1. L'association européenne contre les leucodystrophies, association reconnue d'utilité publique, qui regroupe des malades et des patients de malades atteints de leucodystrophie, a développé une plateforme technologique en Lorraine consistant dans la mise en place d'une banque d'échantillons biologiques de patients atteints de leucodystrophie, collectés sur l'ensemble du territoire français, dénommé centre de ressources biologiques Lorrain. La mise en œuvre de ce projet nécessitant un lieu de stockage des échantillons biologiques, l'association a conclu, le 4 décembre 2014, avec le centre hospitalier régional universitaire (CHRU) de Nancy une convention de mise à disposition de locaux ayant pour objet leur aménagement pour la constitution de cette banque d'échantillons biologiques. Une seconde convention du 1er septembre 2015 a précisé les modalités de cette mise à disposition de locaux à l'association ELA. Les travaux de construction et d'aménagements prévus par la convention initiale ont été réalisés au cours de l'année 2015. L'association ELA a cependant abandonné son projet en raison de l'absence de transfert des échantillons biologiques de patients atteints de leucodystrophie. Estimant que les travaux ont été financés par ses soins dans le seul intérêt du centre hospitalier, l'association lui a adressé une réclamation indemnitaire le 24 janvier 2019 qui a été expressément rejetée par une décision du 20 mars 2019. L'association ELA a alors demandé au tribunal administratif de Nancy de condamner le CHRU de Nancy à lui verser la somme de 420 225,69 euros sur le fondement de l'enrichissement sans cause. Par un jugement du 16 novembre 2021, dont l'association fait appel, le tribunal administratif a rejeté cette demande au motif que l'enrichissement du CHRU de Nancy trouvait sa cause dans la convention conclue le 4 décembre 2014.

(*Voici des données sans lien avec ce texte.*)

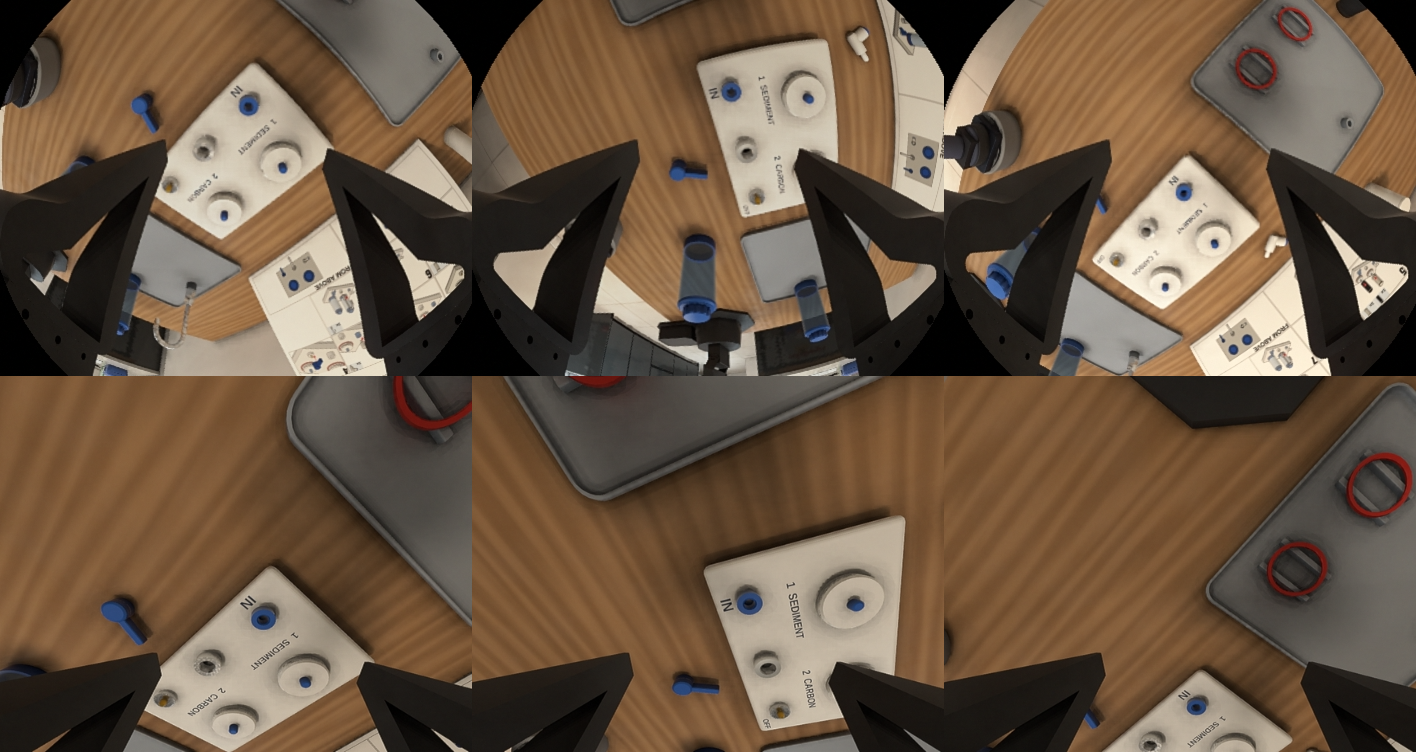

Sur le bien-fondé du jugement :

2. Le cocontractant de l'administration dont le contrat est entaché de nullité peut prétendre, sur un terrain quasi-contractuel, au remboursement de celles de ses dépenses qui ont été utiles à la collectivité envers laquelle il s'était engagé.

3. Il résulte de l'instruction que la convention conclue entre le CHRU de Nancy et l'association ELA, le 4 décembre 2014, a pour objet de mettre à la disposition de cette association des locaux, d'une superficie de 591 m², situés sur le site de l'établissement hospitalier de Nancy-Brabois, dépendant du domaine public, afin de lui permettre de réaliser les travaux nécessaires à la création d'une base de données et d'une banque d'échantillons biologiques. Cette convention d'occupation, qui n'est pas constitutive de droits réels, stipule, en son article 6, que l'association prend à sa charge le coût des travaux de construction et d'amélioration réalisés dans les locaux mis à disposition, selon un descriptif annexé que le centre hospitalier a validé, et qui, au terme de la convention resteront la propriété de ce dernier qu'ils soient incorporés ou non et sans indemnité. L'article 1er de cette convention mentionne que ces travaux ont pour objet de permettre à l'association d'exercer ses missions d'accueil, de réception, de conservation de matériel biologique et de toute autre activité de nature scientifique et technique. Elle est conclue pour une durée d'un an à compter de sa prise d'effet soit le 8 décembre 2014. Une seconde convention, conclue avec l'association, le 1er septembre 2015, porte sur la mise à disposition à titre gratuit des locaux afin de permettre l'installation du centre de ressources biologiques, qui doit regrouper les données cliniques et biologiques des patients atteints de leucodystrophies. Elle rappelle en son article 1er, qu'elle n'est pas constitutive de droits réels et est consentie en vue de la réalisation de l'activité de l'association. Il résulte des articles 3 et 5 de la convention du 1er septembre 2015, que l'association assumera la prise en charge des frais relatifs aux travaux éventuels d'aménagement et d'équipement intérieurs nécessaires à son fonctionnement. Cette convention a une durée de quatre mois, avec pour terme le 31 décembre 2015. Il est constant qu'à leur échéance, ces conventions n'ont pas été renouvelées en raison de l'échec du projet de transfert des échantillons biologiques de patients atteints de leucodystrophie.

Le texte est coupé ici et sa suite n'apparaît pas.